- From: Ian Hickson <ian@hixie.ch>
- Date: Mon, 12 Apr 2004 17:48:35 +0000 (UTC)
- To: "Jewett, Jim J" <jim.jewett@eds.com>
- Cc: "'olafBuddenhagen@web.de'" <olafBuddenhagen@web.de>, www-html@w3.org
On Mon, 12 Apr 2004, Jewett, Jim J wrote:
>> Automatic rebreaking of *any* kind of code doesn't
>> look like a good idea to me -- even with languages
>
> Even with plain text, automatic rebreaking is bad --
> for instance, it can mess up the ">" quote indicators.
> (And if you special case that, what about "Olaf >"?)
If you have *blocks* of text in which the newlines are important, then it
is preformatted text, and the <pre> element is relevant.
> (defun foo (x, y)
> (+ x y))
>
> is much better than
>
> (defun foo (x, y) (+ x y))
But the latter is better than
(defun foo (x,
y) (+x y))
...which is more likely if an inline containing the above wraps.
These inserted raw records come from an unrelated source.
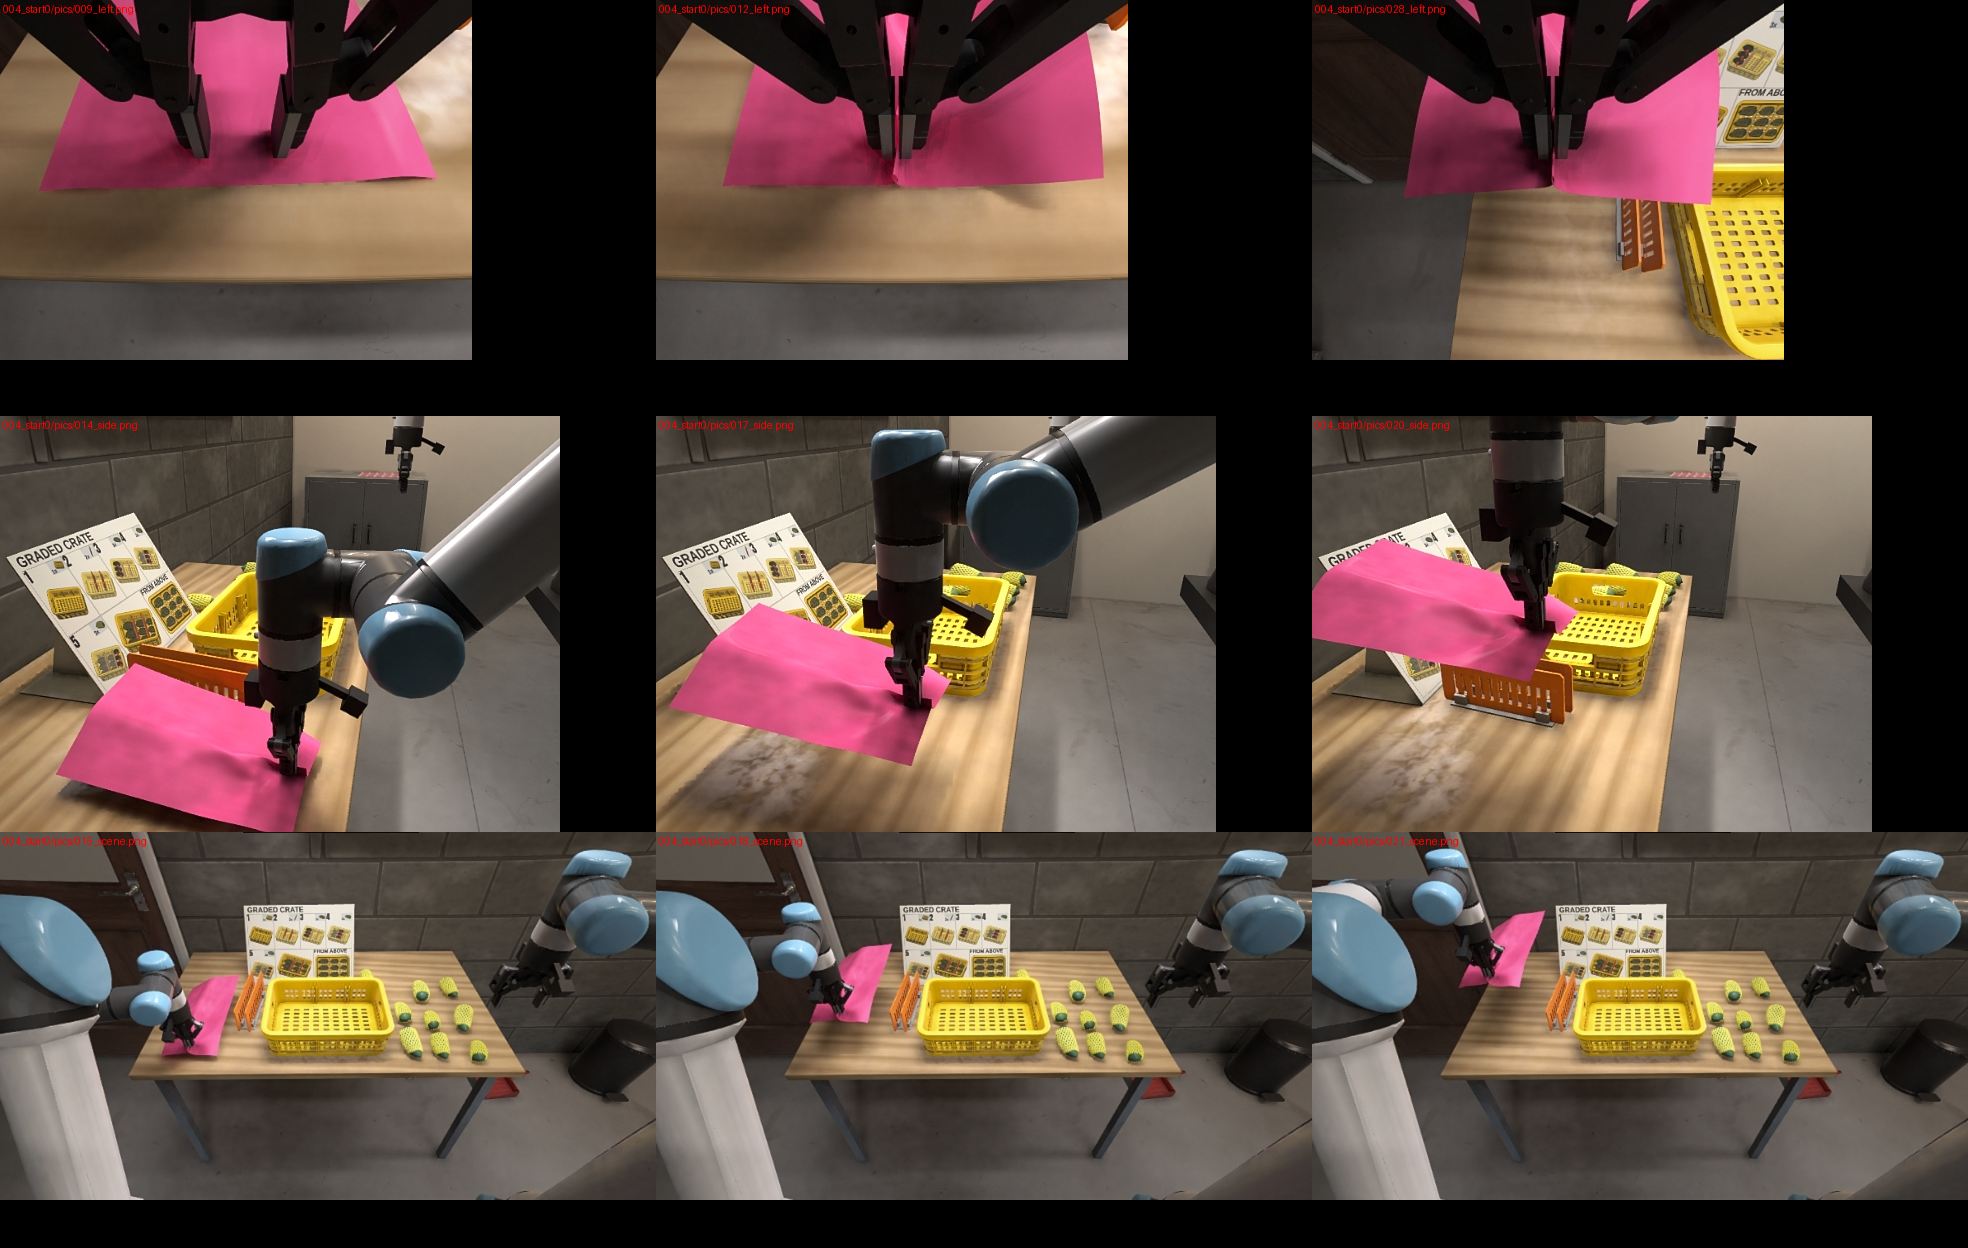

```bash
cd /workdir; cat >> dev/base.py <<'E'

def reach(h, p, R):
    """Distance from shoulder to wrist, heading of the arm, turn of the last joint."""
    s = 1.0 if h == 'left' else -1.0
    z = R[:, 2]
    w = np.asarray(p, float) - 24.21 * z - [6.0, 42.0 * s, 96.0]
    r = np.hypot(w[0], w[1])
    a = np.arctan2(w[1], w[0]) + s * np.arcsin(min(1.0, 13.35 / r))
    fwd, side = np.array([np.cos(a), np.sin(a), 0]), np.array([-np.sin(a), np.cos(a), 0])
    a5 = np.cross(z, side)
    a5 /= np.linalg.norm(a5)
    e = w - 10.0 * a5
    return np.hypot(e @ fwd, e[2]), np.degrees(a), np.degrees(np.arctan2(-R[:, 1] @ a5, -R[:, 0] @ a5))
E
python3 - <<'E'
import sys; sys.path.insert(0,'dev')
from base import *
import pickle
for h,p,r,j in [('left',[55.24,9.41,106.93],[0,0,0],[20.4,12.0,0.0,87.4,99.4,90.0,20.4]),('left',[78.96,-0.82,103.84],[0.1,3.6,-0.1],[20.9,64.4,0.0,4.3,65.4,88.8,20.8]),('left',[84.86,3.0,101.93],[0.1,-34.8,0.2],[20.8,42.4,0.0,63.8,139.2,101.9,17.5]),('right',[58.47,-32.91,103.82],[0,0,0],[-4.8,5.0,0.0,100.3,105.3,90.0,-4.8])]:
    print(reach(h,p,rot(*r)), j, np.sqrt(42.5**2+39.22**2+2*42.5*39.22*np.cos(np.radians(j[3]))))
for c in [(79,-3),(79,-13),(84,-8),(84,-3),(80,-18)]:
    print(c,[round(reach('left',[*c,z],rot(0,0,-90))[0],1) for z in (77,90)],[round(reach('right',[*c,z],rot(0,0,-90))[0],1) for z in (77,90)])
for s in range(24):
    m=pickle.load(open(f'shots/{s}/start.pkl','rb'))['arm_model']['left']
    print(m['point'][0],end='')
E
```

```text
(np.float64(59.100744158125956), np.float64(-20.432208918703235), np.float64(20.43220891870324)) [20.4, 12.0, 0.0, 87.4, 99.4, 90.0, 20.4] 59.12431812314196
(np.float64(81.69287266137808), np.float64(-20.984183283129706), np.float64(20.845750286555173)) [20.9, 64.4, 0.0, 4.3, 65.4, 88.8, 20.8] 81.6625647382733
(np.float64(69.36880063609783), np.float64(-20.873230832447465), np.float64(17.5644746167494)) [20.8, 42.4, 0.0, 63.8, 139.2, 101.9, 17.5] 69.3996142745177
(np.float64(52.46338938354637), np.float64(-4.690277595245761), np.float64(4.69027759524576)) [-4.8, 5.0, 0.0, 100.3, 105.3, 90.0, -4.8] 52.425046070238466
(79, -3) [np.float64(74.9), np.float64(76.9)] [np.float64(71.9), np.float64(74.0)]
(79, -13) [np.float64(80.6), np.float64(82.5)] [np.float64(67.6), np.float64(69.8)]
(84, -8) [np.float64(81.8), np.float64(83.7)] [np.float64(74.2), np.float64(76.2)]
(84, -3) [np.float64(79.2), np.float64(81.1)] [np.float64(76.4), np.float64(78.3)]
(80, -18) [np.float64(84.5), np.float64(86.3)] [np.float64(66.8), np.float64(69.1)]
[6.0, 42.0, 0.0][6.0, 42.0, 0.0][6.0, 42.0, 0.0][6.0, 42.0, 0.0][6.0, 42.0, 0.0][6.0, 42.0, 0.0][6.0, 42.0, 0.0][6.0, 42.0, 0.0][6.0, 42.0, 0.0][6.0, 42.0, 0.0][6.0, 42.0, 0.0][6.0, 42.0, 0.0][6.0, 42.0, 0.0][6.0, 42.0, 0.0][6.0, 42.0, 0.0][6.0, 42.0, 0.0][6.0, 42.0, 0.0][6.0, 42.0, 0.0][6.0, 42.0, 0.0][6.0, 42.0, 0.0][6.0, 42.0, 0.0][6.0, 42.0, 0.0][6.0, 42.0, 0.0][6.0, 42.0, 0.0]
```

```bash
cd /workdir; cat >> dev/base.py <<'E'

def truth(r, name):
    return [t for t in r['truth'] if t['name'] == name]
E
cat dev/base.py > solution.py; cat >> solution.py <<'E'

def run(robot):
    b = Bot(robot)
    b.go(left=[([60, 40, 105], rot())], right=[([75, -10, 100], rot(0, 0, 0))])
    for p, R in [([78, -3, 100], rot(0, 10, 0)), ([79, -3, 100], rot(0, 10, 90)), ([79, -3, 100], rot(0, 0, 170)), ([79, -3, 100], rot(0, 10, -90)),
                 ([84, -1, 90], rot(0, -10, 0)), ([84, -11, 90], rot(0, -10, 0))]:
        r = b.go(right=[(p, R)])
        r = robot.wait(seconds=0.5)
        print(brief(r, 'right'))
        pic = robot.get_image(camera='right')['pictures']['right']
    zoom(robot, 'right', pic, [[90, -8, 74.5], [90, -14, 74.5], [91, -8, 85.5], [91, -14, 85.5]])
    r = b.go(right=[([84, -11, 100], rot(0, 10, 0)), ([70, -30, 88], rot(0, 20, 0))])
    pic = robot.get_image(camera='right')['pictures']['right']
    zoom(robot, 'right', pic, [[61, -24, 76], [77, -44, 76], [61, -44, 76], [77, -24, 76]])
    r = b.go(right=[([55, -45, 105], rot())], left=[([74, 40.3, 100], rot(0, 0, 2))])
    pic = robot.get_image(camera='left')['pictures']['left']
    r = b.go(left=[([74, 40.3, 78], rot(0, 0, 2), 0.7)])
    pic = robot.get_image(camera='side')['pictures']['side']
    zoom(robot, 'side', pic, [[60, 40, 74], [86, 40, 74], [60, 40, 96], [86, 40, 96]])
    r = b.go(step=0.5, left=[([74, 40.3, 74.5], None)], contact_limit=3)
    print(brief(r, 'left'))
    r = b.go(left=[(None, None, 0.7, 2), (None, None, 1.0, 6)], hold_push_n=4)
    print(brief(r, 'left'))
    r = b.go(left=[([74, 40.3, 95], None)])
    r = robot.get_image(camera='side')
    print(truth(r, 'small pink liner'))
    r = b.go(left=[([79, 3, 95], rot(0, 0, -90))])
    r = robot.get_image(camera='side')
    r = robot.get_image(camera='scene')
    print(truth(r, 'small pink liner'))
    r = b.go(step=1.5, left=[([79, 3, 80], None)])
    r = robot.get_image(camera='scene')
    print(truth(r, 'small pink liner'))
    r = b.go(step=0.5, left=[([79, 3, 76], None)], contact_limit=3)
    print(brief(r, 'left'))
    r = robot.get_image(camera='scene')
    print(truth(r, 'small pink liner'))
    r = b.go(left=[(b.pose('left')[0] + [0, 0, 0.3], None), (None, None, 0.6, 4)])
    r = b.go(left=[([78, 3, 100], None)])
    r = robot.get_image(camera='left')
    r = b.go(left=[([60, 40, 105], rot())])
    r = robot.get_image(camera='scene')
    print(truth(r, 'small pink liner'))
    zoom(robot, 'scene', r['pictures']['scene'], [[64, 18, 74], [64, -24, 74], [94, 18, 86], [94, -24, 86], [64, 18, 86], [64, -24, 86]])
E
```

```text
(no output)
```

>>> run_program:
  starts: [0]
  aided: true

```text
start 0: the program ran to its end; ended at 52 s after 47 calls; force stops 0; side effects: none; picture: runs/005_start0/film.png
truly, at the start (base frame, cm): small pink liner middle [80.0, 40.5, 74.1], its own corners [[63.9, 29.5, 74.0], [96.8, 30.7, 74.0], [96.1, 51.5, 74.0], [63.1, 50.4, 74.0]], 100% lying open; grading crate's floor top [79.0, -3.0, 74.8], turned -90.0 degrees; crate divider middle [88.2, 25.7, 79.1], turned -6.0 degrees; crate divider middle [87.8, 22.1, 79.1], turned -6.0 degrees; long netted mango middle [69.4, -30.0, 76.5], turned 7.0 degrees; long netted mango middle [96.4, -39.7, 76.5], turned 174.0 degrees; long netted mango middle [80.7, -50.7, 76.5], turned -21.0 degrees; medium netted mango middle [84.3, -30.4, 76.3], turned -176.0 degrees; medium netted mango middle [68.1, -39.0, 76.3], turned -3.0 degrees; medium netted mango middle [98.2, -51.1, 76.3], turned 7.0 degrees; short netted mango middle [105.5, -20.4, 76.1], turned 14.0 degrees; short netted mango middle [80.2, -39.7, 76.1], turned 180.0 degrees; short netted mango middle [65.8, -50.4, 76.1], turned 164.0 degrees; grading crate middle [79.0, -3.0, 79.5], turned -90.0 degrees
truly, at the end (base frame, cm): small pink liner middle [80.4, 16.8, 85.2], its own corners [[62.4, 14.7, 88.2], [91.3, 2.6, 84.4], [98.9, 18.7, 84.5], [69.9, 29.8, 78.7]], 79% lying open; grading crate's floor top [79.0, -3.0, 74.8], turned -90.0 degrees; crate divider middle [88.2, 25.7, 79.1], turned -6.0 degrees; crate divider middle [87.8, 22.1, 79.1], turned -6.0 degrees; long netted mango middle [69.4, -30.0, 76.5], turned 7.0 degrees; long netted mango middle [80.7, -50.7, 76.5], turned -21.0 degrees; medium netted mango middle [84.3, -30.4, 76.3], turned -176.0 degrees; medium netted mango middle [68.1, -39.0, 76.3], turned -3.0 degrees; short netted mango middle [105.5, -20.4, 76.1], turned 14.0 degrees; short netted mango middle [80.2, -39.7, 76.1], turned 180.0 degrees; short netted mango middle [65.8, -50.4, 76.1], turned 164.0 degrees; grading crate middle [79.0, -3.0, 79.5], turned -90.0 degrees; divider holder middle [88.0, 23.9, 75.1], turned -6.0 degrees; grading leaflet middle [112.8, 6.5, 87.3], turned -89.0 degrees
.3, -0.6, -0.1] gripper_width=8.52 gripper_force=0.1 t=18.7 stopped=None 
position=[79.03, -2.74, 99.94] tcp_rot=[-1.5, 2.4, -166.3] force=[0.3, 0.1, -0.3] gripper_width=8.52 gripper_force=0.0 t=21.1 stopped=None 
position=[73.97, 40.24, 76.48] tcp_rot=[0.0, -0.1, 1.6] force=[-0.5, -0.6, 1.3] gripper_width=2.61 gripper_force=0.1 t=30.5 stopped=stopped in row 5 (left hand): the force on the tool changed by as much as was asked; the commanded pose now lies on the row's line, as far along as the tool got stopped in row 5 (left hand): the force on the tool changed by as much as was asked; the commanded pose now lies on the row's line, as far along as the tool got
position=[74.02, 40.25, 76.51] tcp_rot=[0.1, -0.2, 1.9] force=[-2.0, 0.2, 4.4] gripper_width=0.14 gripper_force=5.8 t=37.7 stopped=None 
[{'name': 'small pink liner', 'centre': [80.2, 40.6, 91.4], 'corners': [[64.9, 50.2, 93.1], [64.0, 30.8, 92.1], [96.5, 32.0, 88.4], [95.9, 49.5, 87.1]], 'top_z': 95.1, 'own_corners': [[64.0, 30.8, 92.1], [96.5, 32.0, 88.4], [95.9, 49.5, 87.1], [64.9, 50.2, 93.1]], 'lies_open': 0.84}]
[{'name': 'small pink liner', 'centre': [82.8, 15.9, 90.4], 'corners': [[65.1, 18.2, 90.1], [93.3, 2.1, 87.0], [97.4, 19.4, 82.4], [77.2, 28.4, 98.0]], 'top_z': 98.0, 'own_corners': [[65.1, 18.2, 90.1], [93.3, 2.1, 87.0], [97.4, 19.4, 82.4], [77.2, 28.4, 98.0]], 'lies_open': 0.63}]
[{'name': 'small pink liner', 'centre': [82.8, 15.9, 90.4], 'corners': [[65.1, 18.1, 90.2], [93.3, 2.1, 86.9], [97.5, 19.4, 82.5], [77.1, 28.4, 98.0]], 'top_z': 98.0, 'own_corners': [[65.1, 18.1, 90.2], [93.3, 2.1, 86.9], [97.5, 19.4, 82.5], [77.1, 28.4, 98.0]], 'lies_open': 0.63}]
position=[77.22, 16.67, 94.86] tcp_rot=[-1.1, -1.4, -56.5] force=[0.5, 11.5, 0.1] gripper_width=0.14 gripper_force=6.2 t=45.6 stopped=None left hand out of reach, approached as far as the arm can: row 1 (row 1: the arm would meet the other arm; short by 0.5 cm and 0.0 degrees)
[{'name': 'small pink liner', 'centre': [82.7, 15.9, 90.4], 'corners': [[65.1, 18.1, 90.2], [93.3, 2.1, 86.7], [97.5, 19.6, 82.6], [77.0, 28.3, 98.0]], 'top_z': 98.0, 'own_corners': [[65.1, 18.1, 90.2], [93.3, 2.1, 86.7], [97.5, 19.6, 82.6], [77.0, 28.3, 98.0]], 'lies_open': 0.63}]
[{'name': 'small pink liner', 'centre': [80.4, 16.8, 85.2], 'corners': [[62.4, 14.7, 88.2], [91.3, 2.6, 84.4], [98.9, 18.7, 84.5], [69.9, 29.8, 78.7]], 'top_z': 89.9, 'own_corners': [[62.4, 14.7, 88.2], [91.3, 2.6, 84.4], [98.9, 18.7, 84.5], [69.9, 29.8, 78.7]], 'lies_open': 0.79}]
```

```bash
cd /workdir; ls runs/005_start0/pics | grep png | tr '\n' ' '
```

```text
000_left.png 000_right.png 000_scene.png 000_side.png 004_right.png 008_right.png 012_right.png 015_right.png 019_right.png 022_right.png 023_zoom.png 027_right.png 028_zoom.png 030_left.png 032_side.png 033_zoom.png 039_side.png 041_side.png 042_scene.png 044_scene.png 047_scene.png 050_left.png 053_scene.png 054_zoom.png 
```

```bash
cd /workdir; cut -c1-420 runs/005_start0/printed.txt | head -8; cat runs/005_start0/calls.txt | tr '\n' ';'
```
> This isn't always so easy. But even in the perfect world -- what is
> your intended difference between "code" and "pre"?
The semantics (code means, well, code, while pre just means preformatted
text block -- people have taken to saying
<pre><code>
...
</code></pre>
...when marking up block of code).
> A type of poetry defined largely by the metre; changing the
> line breaks would change the per-line syllable counts -- and
> cause it to no longer be Haiku.
This is what the XHTML2 <l> is for, of course. :-)
--
Ian Hickson )\._.,--....,'``. fL
U+1047E /, _.. \ _\ ;`._ ,.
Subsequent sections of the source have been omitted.